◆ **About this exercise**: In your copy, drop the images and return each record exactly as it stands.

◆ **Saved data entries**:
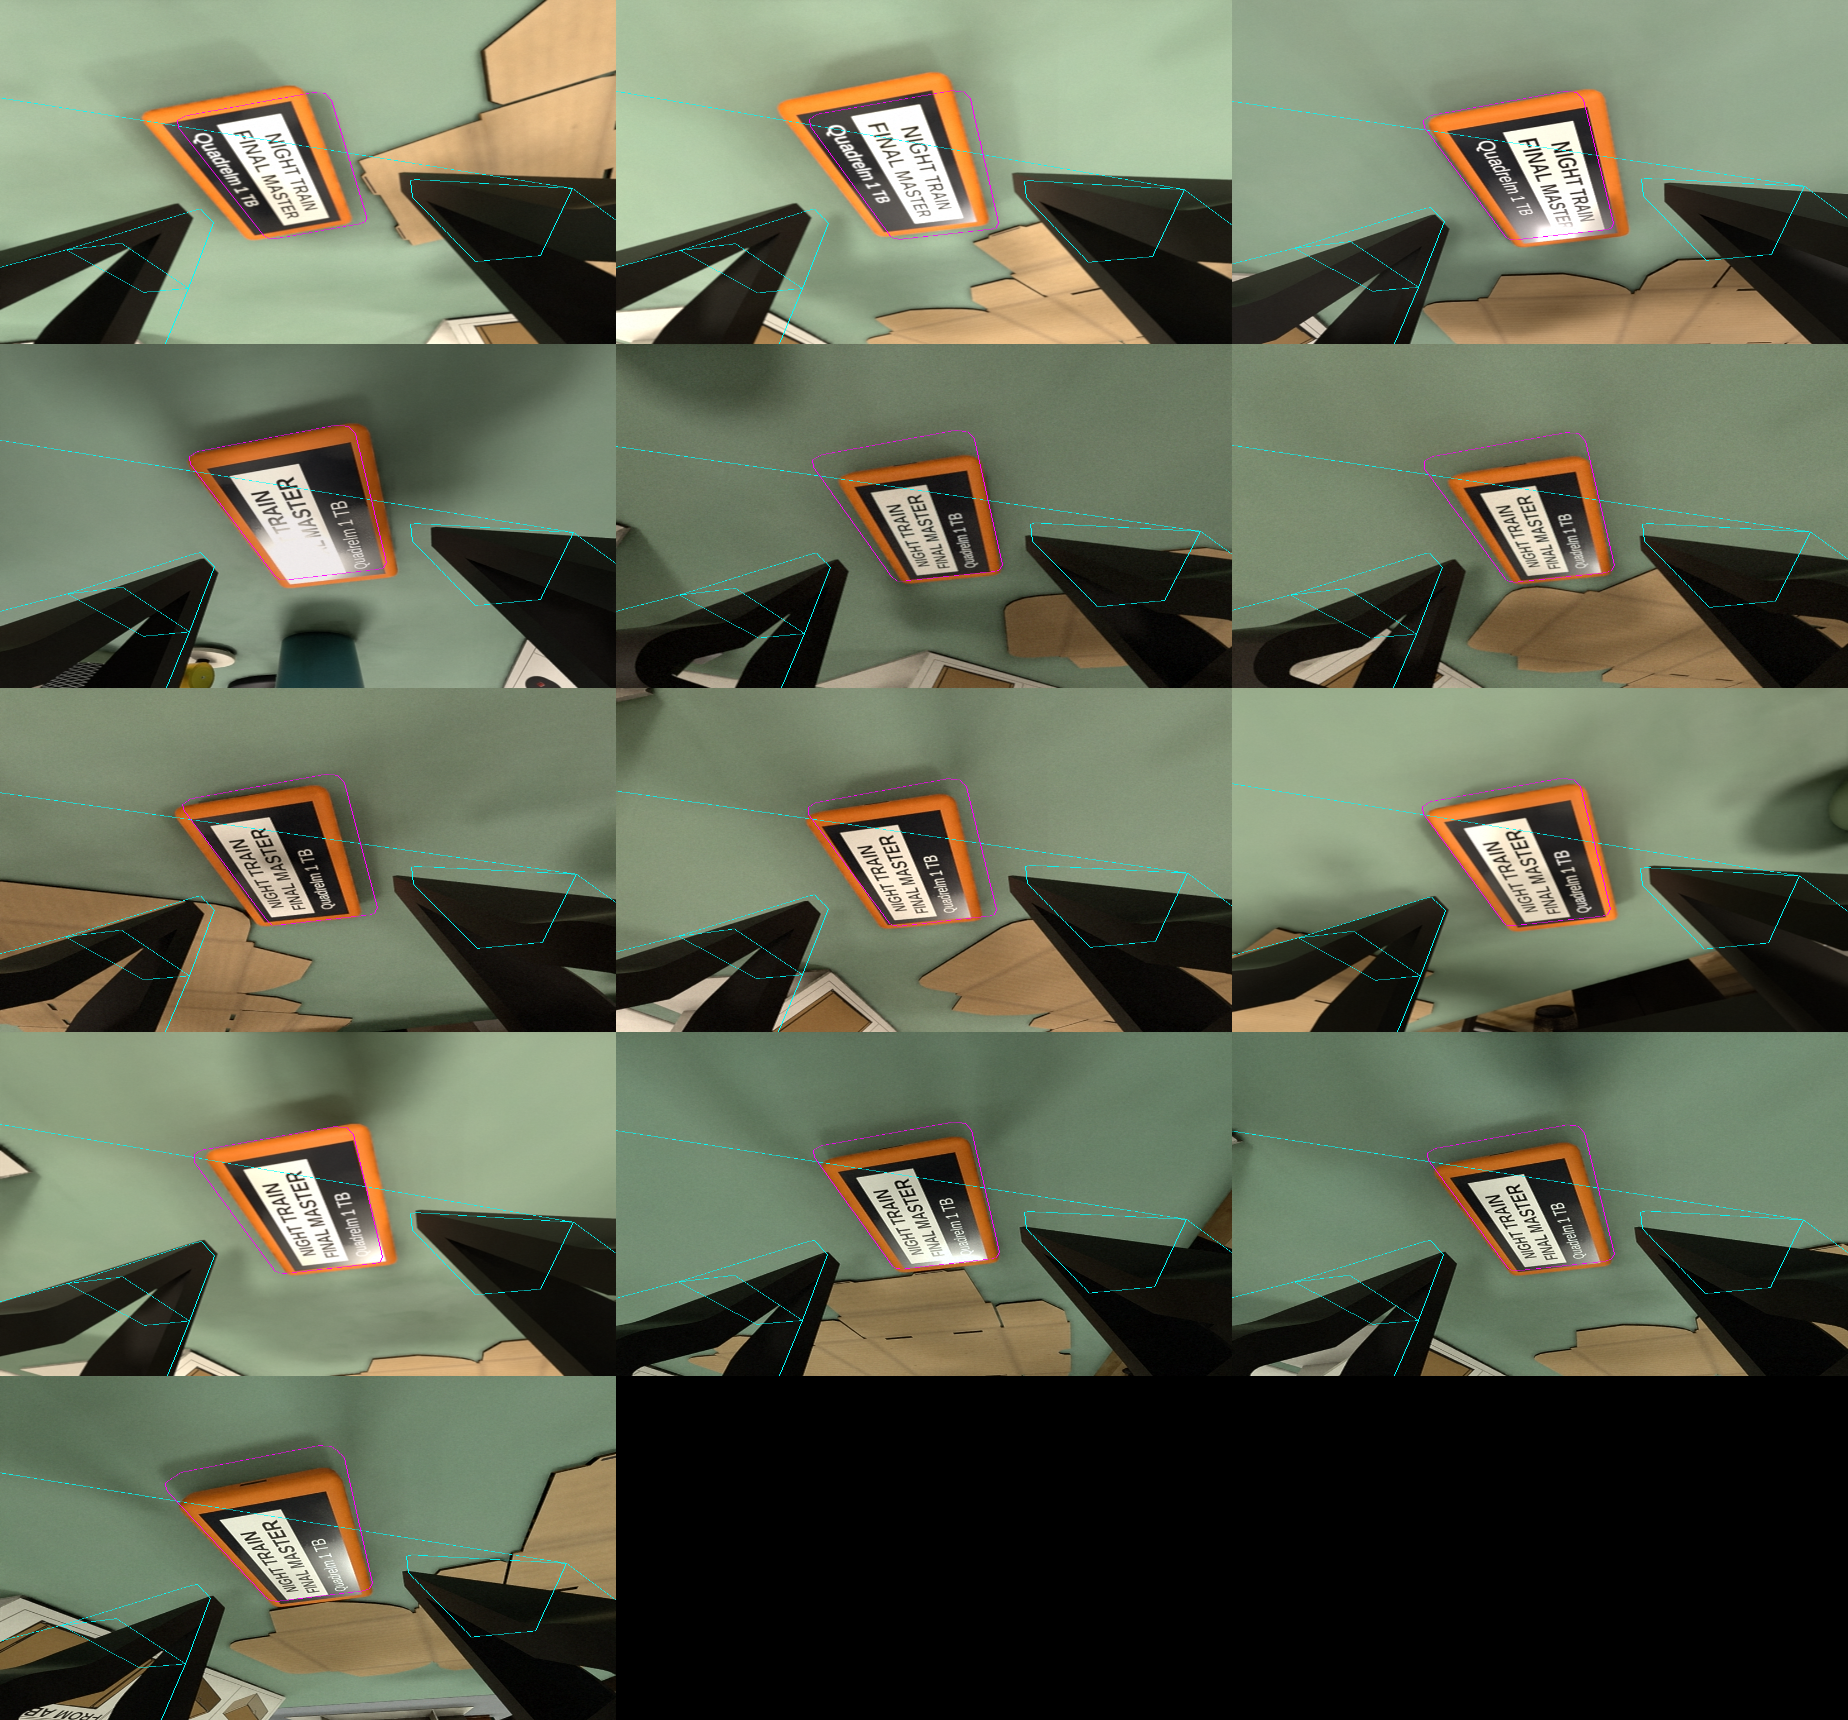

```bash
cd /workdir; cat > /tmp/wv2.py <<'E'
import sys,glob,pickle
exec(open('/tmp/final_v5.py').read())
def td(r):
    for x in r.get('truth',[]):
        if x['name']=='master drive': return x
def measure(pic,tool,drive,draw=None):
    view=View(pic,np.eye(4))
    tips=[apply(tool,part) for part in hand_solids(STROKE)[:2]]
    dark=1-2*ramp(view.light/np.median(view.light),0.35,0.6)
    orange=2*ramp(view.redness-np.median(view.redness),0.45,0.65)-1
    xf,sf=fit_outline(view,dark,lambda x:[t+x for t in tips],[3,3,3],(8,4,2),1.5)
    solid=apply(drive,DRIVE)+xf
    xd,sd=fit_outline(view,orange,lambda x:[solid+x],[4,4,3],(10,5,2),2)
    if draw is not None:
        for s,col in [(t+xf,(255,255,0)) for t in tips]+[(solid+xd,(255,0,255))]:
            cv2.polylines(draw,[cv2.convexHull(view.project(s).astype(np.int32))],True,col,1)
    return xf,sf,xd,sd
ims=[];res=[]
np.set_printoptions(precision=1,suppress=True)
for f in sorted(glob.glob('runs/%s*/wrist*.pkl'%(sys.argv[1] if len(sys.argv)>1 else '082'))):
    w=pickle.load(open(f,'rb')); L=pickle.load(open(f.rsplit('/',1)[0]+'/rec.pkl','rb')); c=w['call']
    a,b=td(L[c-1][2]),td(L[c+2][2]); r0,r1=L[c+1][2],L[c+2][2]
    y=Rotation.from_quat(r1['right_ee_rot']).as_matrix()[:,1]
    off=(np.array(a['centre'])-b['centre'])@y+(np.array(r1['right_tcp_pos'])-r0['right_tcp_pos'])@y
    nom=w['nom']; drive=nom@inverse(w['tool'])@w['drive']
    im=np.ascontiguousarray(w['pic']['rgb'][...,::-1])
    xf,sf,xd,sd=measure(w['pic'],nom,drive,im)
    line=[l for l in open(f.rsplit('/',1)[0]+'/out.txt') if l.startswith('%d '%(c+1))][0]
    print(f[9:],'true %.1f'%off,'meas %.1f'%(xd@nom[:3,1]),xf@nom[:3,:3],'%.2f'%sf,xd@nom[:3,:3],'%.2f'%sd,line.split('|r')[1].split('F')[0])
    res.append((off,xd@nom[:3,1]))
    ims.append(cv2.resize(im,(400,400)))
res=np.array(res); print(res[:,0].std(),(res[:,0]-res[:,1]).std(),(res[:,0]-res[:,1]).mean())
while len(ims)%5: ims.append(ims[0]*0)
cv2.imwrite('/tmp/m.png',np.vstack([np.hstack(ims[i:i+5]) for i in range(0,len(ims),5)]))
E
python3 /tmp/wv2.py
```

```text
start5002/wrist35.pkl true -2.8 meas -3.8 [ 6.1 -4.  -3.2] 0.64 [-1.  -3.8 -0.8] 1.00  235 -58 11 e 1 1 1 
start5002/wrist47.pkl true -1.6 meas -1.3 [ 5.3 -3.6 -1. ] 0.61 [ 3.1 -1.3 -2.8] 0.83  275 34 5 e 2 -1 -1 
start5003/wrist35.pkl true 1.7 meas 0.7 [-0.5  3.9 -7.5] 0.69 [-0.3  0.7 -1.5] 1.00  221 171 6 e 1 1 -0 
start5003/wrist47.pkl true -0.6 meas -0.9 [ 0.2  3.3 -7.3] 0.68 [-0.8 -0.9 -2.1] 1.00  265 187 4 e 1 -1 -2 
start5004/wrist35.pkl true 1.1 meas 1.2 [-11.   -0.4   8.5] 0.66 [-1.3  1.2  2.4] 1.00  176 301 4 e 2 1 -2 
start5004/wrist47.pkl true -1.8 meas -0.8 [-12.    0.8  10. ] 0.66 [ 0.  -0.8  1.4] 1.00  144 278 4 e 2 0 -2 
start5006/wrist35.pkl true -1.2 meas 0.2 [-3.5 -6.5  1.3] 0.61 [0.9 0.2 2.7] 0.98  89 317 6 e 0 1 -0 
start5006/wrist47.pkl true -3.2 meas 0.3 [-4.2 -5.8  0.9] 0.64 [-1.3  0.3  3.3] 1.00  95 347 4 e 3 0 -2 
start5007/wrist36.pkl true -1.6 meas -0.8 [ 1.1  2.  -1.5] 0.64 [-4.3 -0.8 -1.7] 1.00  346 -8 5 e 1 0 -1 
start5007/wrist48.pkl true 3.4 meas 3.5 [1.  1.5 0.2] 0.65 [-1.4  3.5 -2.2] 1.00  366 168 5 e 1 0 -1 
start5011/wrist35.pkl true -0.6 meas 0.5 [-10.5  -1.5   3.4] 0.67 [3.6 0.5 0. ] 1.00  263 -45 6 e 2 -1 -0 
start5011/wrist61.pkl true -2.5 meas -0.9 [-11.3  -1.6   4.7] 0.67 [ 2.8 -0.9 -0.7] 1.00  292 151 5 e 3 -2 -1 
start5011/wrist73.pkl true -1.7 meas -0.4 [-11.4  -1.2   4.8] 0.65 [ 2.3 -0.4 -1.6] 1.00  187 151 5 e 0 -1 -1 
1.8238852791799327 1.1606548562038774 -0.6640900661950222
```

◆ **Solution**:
```bash
cd /workdir; cat > /tmp/wv2.py <<'E'
import sys,glob,pickle
exec(open('/tmp/final_v5.py').read())
def td(r):
    for x in r.get('truth',[]):
        if x['name']=='master drive': return x
def measure(pic,tool,drive,draw=None):
    view=View(pic,np.eye(4))
    tips=[apply(tool,part) for part in hand_solids(STROKE)[:2]]
    dark=1-2*ramp(view.light/np.median(view.light),0.35,0.6)
    orange=2*ramp(view.redness-np.median(view.redness),0.45,0.65)-1
    xf,sf=fit_outline(view,dark,lambda x:[t+x for t in tips],[3,3,3],(8,4,2),1.5)
    solid=apply(drive,DRIVE)+xf
    xd,sd=fit_outline(view,orange,lambda x:[solid+x],[4,4,3],(10,5,2),2)
    if draw is not None:
        for s,col in [(t+xf,(255,255,0)) for t in tips]+[(solid+xd,(255,0,255))]:
            cv2.polylines(draw,[cv2.convexHull(view.project(s).astype(np.int32))],True,col,1)
    return xf,sf,xd,sd
ims=[];res=[]
np.set_printoptions(precision=1,suppress=True)
for f in sorted(glob.glob('runs/%s*/wrist*.pkl'%(sys.argv[1] if len(sys.argv)>1 else '082'))):
    w=pickle.load(open(f,'rb')); L=pickle.load(open(f.rsplit('/',1)[0]+'/rec.pkl','rb')); c=w['call']
    a,b=td(L[c-1][2]),td(L[c+2][2]); r0,r1=L[c+1][2],L[c+2][2]
    y=Rotation.from_quat(r1['right_ee_rot']).as_matrix()[:,1]
    off=(np.array(a['centre'])-b['centre'])@y+(np.array(r1['right_tcp_pos'])-r0['right_tcp_pos'])@y
    nom=w['nom']; drive=nom@inverse(w['tool'])@w['drive']
    im=np.ascontiguousarray(w['pic']['rgb'][...,::-1])
    xf,sf,xd,sd=measure(w['pic'],nom,drive,im)
    line=[l for l in open(f.rsplit('/',1)[0]+'/out.txt') if l.startswith('%d '%(c+1))][0]
    print(f[9:],'true %.1f'%off,'meas %.1f'%(xd@nom[:3,1]),xf@nom[:3,:3],'%.2f'%sf,xd@nom[:3,:3],'%.2f'%sd,line.split('|r')[1].split('F')[0])
    res.append((off,xd@nom[:3,1]))
    ims.append(cv2.resize(im,(400,400)))
res=np.array(res); print(res[:,0].std(),(res[:,0]-res[:,1]).std(),(res[:,0]-res[:,1]).mean())
while len(ims)%5: ims.append(ims[0]*0)
cv2.imwrite('/tmp/m.png',np.vstack([np.hstack(ims[i:i+5]) for i in range(0,len(ims),5)]))
E
python3 /tmp/wv2.py
```

```text
start5002/wrist35.pkl true -2.8 meas -3.8 [ 6.1 -4.  -3.2] 0.64 [-1.  -3.8 -0.8] 1.00  235 -58 11 e 1 1 1 
start5002/wrist47.pkl true -1.6 meas -1.3 [ 5.3 -3.6 -1. ] 0.61 [ 3.1 -1.3 -2.8] 0.83  275 34 5 e 2 -1 -1 
start5003/wrist35.pkl true 1.7 meas 0.7 [-0.5  3.9 -7.5] 0.69 [-0.3  0.7 -1.5] 1.00  221 171 6 e 1 1 -0 
start5003/wrist47.pkl true -0.6 meas -0.9 [ 0.2  3.3 -7.3] 0.68 [-0.8 -0.9 -2.1] 1.00  265 187 4 e 1 -1 -2 
start5004/wrist35.pkl true 1.1 meas 1.2 [-11.   -0.4   8.5] 0.66 [-1.3  1.2  2.4] 1.00  176 301 4 e 2 1 -2 
start5004/wrist47.pkl true -1.8 meas -0.8 [-12.    0.8  10. ] 0.66 [ 0.  -0.8  1.4] 1.00  144 278 4 e 2 0 -2 
start5006/wrist35.pkl true -1.2 meas 0.2 [-3.5 -6.5  1.3] 0.61 [0.9 0.2 2.7] 0.98  89 317 6 e 0 1 -0 
start5006/wrist47.pkl true -3.2 meas 0.3 [-4.2 -5.8  0.9] 0.64 [-1.3  0.3  3.3] 1.00  95 347 4 e 3 0 -2 
start5007/wrist36.pkl true -1.6 meas -0.8 [ 1.1  2.  -1.5] 0.64 [-4.3 -0.8 -1.7] 1.00  346 -8 5 e 1 0 -1 
start5007/wrist48.pkl true 3.4 meas 3.5 [1.  1.5 0.2] 0.65 [-1.4  3.5 -2.2] 1.00  366 168 5 e 1 0 -1 
start5011/wrist35.pkl true -0.6 meas 0.5 [-10.5  -1.5   3.4] 0.67 [3.6 0.5 0. ] 1.00  263 -45 6 e 2 -1 -0 
start5011/wrist61.pkl true -2.5 meas -0.9 [-11.3  -1.6   4.7] 0.67 [ 2.8 -0.9 -0.7] 1.00  292 151 5 e 3 -2 -1 
start5011/wrist73.pkl true -1.7 meas -0.4 [-11.4  -1.2   4.8] 0.65 [ 2.3 -0.4 -1.6] 1.00  187 151 5 e 0 -1 -1 
1.8238852791799327 1.1606548562038774 -0.6640900661950222
```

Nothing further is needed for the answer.